MATERIALS AND METHODS: Thirteen children and young adults (8 female patients; age, 9.7 ± 7.1 years; range, 1–23 years) with Moyamoya disease underwent cerebral perfusion imaging with H2[15O]-PET (Discovery STE PET/CT, 3D Fourier rebinning filtered back-projection, 128 × 128 × 47 matrix, 2.34 × 2.34 × 3.27 mm3 voxel spacing) and arterial spin-labeling (3T scanner, 3D pulsed continuous arterial spin-labeling sequence, 32 axial sections, TR = 5.5 seconds, TE = 25 ms, FOV = 24 cm, 128 × 128 matrix, 1.875 × 1.875 × 5 mm3 voxel spacing) within less than 2 weeks of each other. Perfusion of left and right anterior cerebral artery, MCA, and posterior cerebral artery territories was qualitatively assessed for arterial spin-labeling–MR imaging and H2[15O]-PET by 2 independent readers by use of a 3-point-Likert scale. Quantitative correlation of relative CBF with cerebellar normalization between arterial spin-labeling–MR imaging and H2[15O]-PET was evaluated in a volume-based approach for each vascular territory after 3D image coregistration.
RESULTS: Interreader agreement was good (κ = 0.67–0.69), and strong and significant correlations were found between arterial spin-labeling–MR imaging and H2[15O]-PET for both qualitative perfusion scoring (ρ = 0.77; P < .001) and quantitative perfusion assessment of relative CBF with cerebellar normalization (r = 0.67, P < .001).
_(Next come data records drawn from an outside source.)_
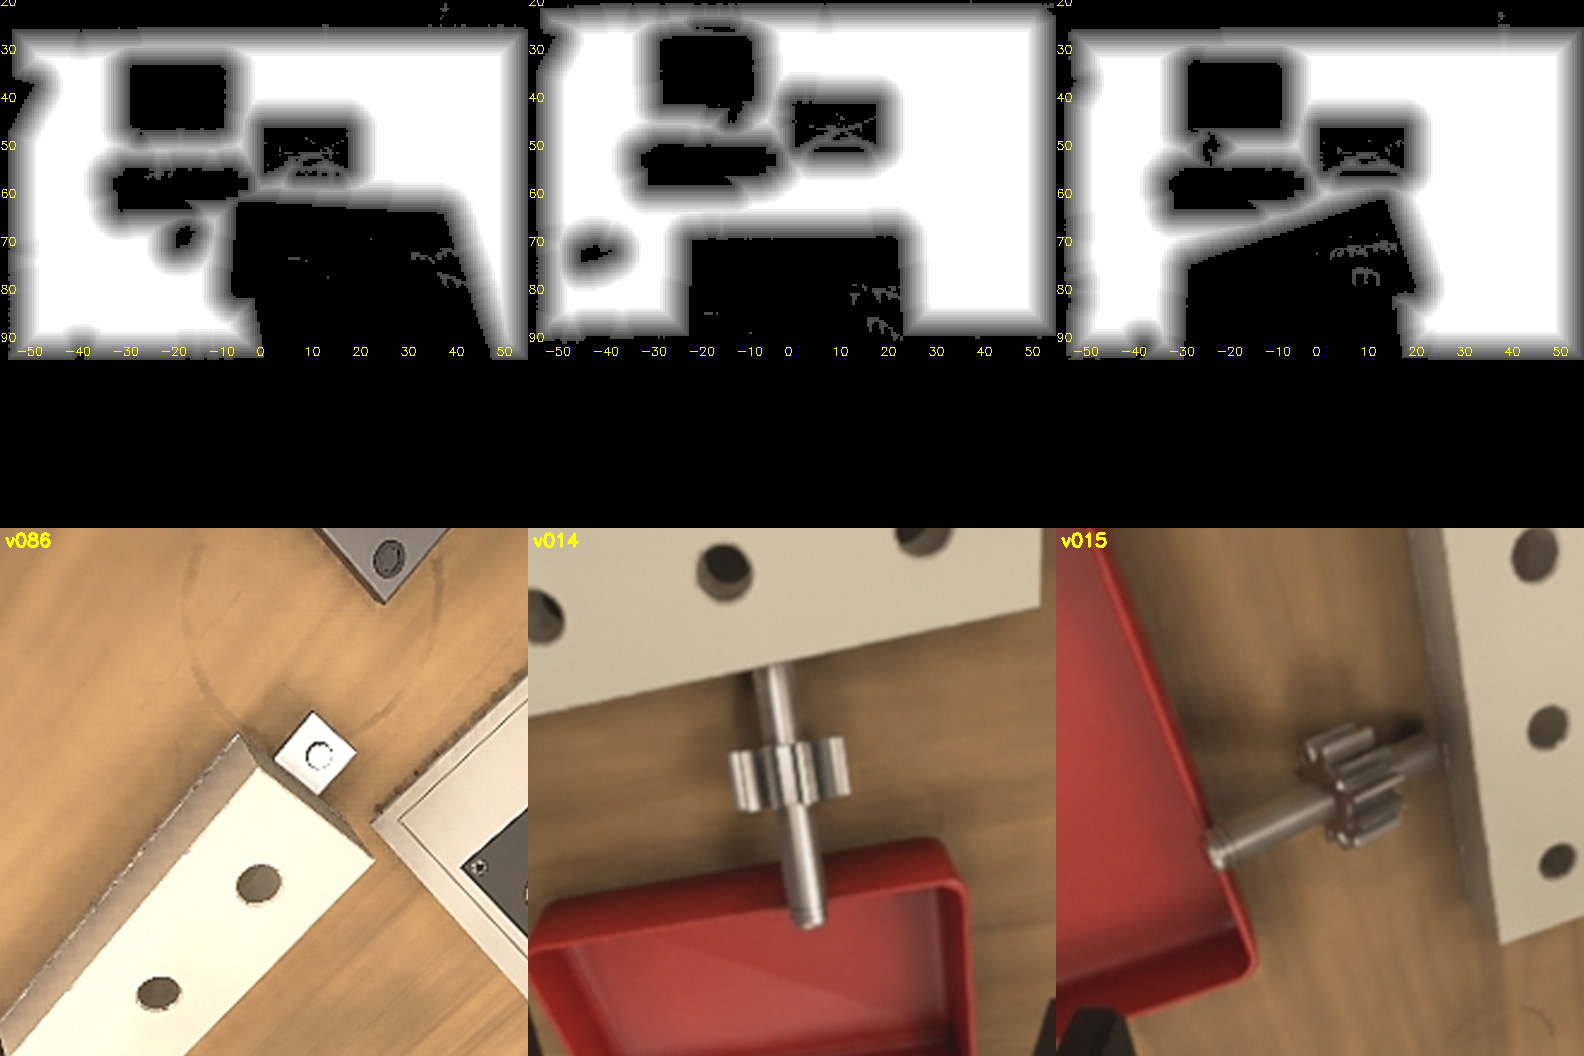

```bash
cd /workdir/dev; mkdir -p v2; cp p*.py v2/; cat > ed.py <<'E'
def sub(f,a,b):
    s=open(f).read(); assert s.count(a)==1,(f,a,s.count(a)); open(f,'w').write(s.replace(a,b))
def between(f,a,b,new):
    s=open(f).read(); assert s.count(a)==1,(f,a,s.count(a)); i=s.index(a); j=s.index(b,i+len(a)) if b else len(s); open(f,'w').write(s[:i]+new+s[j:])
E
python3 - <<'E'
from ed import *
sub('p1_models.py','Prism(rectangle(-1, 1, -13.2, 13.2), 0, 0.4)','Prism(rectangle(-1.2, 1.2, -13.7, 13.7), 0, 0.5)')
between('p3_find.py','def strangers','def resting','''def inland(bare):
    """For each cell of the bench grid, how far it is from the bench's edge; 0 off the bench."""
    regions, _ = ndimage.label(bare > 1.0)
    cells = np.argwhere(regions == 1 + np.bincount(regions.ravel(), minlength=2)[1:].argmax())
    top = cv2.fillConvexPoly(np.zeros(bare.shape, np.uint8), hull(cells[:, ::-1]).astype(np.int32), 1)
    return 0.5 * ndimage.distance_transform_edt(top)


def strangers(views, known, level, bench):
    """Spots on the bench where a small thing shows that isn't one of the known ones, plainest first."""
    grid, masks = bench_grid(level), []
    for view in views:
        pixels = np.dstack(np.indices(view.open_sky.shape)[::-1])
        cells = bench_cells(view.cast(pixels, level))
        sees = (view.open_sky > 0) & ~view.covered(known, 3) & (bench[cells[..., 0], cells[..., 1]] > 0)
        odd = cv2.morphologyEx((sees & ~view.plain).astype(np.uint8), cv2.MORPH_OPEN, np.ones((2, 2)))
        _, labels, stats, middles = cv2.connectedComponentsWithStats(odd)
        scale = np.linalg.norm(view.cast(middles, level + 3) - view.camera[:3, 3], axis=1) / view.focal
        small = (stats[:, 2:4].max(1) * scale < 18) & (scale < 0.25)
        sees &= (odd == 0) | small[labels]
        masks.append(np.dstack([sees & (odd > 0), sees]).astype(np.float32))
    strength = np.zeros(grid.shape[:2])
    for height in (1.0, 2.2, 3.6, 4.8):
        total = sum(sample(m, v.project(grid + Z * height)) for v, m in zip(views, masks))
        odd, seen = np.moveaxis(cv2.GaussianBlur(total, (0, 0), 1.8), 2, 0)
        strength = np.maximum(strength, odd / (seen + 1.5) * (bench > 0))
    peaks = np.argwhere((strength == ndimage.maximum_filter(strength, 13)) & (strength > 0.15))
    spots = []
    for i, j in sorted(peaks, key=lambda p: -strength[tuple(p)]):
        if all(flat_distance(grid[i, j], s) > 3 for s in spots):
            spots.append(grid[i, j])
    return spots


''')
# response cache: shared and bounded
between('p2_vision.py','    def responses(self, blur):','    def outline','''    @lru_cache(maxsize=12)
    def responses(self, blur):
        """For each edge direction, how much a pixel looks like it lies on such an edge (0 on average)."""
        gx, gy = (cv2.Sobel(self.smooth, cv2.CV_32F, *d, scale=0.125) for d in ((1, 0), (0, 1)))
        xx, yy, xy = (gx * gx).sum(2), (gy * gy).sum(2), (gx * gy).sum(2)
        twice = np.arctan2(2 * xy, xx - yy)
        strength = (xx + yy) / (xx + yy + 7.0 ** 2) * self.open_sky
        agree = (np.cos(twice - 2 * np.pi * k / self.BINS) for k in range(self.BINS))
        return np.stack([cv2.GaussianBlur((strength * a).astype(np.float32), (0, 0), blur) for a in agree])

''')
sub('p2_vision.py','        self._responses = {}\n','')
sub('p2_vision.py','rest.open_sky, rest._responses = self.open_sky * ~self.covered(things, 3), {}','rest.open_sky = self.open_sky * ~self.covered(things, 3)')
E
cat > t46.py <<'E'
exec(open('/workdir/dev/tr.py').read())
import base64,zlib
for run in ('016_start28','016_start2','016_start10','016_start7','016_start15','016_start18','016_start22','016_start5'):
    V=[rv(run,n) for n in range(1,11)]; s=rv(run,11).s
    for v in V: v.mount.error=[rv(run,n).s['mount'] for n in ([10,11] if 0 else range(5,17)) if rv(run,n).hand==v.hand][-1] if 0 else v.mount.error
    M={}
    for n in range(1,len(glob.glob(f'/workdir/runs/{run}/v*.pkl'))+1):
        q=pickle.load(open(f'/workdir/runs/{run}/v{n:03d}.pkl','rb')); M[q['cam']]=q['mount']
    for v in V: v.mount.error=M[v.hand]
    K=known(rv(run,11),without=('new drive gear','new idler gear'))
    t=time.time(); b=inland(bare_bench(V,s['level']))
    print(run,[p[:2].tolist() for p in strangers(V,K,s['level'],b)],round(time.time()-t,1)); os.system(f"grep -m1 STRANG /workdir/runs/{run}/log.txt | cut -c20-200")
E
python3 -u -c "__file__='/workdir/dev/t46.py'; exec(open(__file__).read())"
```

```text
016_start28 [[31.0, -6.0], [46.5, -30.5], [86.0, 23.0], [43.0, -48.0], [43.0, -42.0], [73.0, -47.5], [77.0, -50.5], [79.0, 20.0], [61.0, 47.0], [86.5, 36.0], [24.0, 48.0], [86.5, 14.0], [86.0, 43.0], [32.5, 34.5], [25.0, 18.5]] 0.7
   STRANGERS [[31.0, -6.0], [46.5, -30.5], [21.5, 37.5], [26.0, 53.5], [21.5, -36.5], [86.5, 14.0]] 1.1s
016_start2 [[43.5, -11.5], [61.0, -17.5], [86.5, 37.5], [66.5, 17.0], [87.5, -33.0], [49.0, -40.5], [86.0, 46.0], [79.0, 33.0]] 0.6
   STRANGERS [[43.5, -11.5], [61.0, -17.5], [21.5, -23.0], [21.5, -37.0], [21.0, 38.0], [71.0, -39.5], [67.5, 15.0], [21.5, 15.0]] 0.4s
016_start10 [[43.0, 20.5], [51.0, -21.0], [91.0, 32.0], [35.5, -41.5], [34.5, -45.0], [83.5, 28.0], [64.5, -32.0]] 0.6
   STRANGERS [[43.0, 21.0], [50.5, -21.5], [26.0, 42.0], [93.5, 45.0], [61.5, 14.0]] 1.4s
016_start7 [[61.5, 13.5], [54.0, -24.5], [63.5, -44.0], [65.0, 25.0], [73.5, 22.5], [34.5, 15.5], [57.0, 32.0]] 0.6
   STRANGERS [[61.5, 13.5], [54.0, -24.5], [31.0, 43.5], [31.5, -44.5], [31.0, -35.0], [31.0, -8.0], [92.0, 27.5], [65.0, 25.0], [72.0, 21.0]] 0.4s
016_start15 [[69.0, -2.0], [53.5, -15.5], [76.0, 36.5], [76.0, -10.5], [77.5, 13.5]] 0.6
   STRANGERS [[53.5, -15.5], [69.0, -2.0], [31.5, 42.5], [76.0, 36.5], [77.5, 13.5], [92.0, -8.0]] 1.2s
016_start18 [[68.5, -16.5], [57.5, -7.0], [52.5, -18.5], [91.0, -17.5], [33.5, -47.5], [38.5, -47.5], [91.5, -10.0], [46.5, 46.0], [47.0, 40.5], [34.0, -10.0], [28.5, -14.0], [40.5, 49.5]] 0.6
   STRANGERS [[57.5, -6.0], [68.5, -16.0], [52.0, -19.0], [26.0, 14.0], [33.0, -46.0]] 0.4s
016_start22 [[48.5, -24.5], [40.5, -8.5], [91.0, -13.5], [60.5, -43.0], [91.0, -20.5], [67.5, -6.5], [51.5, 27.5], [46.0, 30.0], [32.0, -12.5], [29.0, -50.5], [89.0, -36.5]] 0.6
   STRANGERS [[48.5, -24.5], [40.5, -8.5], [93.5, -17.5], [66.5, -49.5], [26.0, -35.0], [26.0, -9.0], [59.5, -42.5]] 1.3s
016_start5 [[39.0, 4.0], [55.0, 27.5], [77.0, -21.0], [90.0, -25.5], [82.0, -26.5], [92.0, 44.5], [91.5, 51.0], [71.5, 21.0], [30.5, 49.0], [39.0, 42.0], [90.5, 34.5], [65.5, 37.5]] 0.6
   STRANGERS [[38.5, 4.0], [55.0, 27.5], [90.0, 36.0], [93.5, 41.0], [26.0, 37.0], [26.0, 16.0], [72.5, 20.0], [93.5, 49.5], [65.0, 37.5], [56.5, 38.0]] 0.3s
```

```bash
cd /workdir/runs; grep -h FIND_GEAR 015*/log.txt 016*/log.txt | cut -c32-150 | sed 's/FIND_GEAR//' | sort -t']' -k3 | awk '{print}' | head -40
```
CONCLUSIONS: In children and young adults with Moyamoya disease, quantitative evaluation of CBF is possible with the use of arterial spin-labeling–MR imaging without ionizing radiation or contrast injection with a good correlation to H2[15O]-PET after cerebellar normalization.
ABBREVIATIONS:
- ASL
- arterial spin-labeling
- rCBF
- relative CBF
Children and young adults with Moyamoya disease have progressive bilateral stenosis of the supraclinoid ICA, anterior cerebral artery, MCA, and to a much lesser extent, the posterior cerebral artery, with formation of netlike collateral vessel networks, termed “Moyamoya” vessels.1 “Moyamoya” is the Japanese term for “puff of smoke” and describes the characteristic angiographic appearance of the collateral vessel networks typically formed at the skull base and around the basal ganglia in Moyamoya disease. The condition is rare; however, it is implicated in approximately 6% of childhood strokes.2 The main goal of treatment of children with Moyamoya is the prevention of future strokes by means of surgical revascularization.
To determine the optimal targets for revascularization procedures as well as for postoperative follow-up, CBF studies with the use of Xe-CT, SPECT, or PET have been shown to be of high clinical value.3⇓⇓⇓–7 However, these methods are associated with ionizing radiation, which should be minimized or avoided whenever possible and especially in young patients. Recently, interest in MR imaging techniques for CBF assessment has grown, and initial evaluation of these techniques has been undertaken in patients with Moyamoya disease. MR perfusion imaging by use of dynamic susceptibility contrast imaging, on the basis of the decrease of T2/T2* times of tissue during the first pass of a gadolinium-containing contrast agent through the cerebral capillary bed, has been shown to correlate well with the reference standard of H2[15O]-PET8 in the assessment of cerebrovascular occlusive disease. Arterial spin-labeling (ASL) is an alternative MR imaging technique for CBF imaging that is based on the T1 magnetization state of electromagnetically tagged (ie, spin-labeled), freely diffusible arterial water. Blood flow measurements with ASL have been shown to correlate well with those from DSC imaging in children with Moyamoya disease.9
As a method requiring neither ionizing radiation nor exogenous contrast material injection, ASL could represent an ideal technique for the assessment of cerebral perfusion in children. The purpose of the present study was thus to assess the comparability of ASL and the reference standard of H2[15O]-PET imaging in children and young adults with Moyamoya disease.
MATERIALS AND METHODS
Patients
Children and young adults with angiographically proven Moyamoya disease who underwent both MR imaging with ASL imaging as well as H2[15O]-PET for preoperative assessment or postoperative follow-up after surgical revascularization as a routine work-up at our institutions between January 2011 and December 2012 were included in this retrospective study. The informed consent requirement was waived by the institutional review board because of the retrospective nature of the study.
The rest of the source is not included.